It's worth noting that this doesn't directly contradict Psamtik's assumptions. It could still be the case that if the child was not exposed to any language he would end up speaking Phrygian, but the author of the Dissoi Logoi is very insistent in general in this passage that language is learned, while Psamtik seems to take for granted that it's innate.
The debate about the innateness of language is one we're quite familiar with. Nobody important nowadays believes that any particular language is innately known, but Noam Chomsky's idea of Universal Grammar - that humans have an instinctive knowledge of certain aspects of language in general - is still fairly respectable. However, Psamtik's experiment also relates to other linguistic concerns of the ancient Greeks, many of which a modern linguist would consider to be quite strange, including concerning the origin of language, and where the meanings of words originate. Take as an example Plato's dialogue Cratylus, written presumably a few decades after Herodotus wrote about Psamtik's experiment in his Histories. It is concerned primarily with the idea of the "correctness of names" - that is, the question of why words mean the things they mean, and consists of a debate between two characters, Hermogenes and Cratylus, mediated by Socrates. Hermogenes advances the position that words have their meanings purely on account of convention. "Dog" only denotes the animal it does because English speakers all agree that it denotes that animal. This is the position held by basically all present-day linguists, apart from with a small handful of obviously onomatopoeic words. In ancient Greece, it had previously been held by the pre-Socratic philosopher Democritus, perhaps best known for his atomism - his now thoroughly-vindicated belief that all matter is made up of miniscule particles in constant motion. Hermogenes supports it by pointing out that people speak different languages with completely different words for the same things. The position taken by the title character, Cratylus, is much stranger from a modern perspective. Cratylus holds that there is some natural property of words that makes them particularly appropriate to use for particular meanings. There is something about dogs that makes the word "dog" particularly suited to them. Socrates challenges both Hermogenes and Cratylus. First he criticises Hermogenes's conventionalism, arguing that words are tools for the task of identifying distinct things. Tools have to be made for a specific purpose, and some tools are better for that purpose than others, so it must be the same with words. A word can be objectively well-suited or poorly-suited to the task of identifying the thing it's supposed to identify.

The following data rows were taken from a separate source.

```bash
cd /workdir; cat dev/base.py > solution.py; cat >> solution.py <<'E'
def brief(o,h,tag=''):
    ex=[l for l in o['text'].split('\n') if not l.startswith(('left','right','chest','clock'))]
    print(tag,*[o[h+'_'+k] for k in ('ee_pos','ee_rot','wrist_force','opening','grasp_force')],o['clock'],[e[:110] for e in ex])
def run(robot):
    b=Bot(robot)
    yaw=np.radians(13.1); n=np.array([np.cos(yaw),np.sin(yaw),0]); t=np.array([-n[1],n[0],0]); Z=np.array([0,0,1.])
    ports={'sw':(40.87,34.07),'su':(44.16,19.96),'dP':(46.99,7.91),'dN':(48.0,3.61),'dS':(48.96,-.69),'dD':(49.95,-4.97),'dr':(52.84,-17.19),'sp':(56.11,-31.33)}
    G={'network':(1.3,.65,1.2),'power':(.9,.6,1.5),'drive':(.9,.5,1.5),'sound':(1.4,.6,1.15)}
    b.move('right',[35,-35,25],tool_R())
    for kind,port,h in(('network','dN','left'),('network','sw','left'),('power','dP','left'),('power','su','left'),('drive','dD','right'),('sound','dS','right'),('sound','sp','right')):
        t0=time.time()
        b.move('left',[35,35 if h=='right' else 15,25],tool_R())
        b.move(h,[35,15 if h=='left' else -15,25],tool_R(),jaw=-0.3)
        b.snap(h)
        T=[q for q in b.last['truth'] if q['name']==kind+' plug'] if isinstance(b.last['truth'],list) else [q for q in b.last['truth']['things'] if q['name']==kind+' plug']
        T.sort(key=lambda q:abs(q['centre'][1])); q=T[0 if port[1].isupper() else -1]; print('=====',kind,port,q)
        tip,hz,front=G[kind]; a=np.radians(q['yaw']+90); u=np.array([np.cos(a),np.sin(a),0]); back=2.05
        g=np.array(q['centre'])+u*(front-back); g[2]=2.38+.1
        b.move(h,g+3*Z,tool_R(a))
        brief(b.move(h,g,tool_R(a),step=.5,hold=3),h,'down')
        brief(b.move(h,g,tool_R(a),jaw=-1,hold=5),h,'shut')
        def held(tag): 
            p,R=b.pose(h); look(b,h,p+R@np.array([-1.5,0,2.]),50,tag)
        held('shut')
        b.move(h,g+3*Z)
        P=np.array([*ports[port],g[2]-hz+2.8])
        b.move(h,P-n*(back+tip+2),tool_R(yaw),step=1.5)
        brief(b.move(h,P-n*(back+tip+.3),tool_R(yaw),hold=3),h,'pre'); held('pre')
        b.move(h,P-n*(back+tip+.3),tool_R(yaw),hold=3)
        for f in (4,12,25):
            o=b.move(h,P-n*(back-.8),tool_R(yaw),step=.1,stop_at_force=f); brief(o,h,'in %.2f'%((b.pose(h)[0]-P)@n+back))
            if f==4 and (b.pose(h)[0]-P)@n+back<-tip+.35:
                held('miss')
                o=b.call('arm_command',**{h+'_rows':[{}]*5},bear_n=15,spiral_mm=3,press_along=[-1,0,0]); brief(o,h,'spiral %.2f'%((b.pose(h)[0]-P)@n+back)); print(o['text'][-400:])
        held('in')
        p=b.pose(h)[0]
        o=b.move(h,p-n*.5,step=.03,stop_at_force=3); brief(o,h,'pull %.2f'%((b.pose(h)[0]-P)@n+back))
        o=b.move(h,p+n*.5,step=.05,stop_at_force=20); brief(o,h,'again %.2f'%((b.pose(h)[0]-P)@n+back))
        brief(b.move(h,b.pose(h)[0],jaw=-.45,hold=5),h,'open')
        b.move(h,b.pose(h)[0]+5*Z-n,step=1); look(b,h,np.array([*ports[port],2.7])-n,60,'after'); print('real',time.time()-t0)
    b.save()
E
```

Socrates then proceeds to take wild stabs at the etymologies of various Greek words. For instance, he claims that "anthropos", the Greek word for "human", comes from "anathron ha opope", meaning "one who observes what he has seen", or that "phronesis", meaning "wisdom", derives from "phoras kai rhou noesis", meaning "perception of motion and flux". Here he's breaking down complex words into compounds of other words, and he even attempts to argue that maybe the individual words of which complex words are formed can be broken down into individual sounds that all contribute to the meaning. It's genuinely controversial what position Socrates ends up coming down on, and it's not completely clear how much of his etymological reasoning is intended sarcastically, or as a reductio ad absurdum, but he seems to end up at a compromise between the views of Cratylus and Hermogenes, where words are composed from parts that are supposed to have something to do with their meanings, but that the original process of assigning meanings was imperfect, and the meanings have changed since.
Later on, the Stoics would come to agree with the naturalist position from Cratylus, that words have particular natural connections to their meanings, in keeping with the overall Stoic belief in a logically ordered universe. They took this position to an extreme, attempting to develop their understanding of the universe and the Gods through the study of etymologies - indeed, the word etymology - whose own etymology is the Greek for the "study of the true sense of words" - was likely coined by the 3rd-century-BCE Stoic philosopher Chrysippus (who was reported to have died from laughing at a donkey eating figs). For example, the founder of Stoicism, Zeno of Citium, supports his claim that the primordial void of Greek mythology, called Chaos, was made of water, by deriving the word chaos from the verb kheesthiai, meaning "to be poured" (the two words are in fact completely unrelated), and Chrysippus was said to have believed that the name of Zeus, Zena in the accusative, was a result of the fact that he is the cause of all life, or zen in Greek (again, the two words are actually completely unrelated).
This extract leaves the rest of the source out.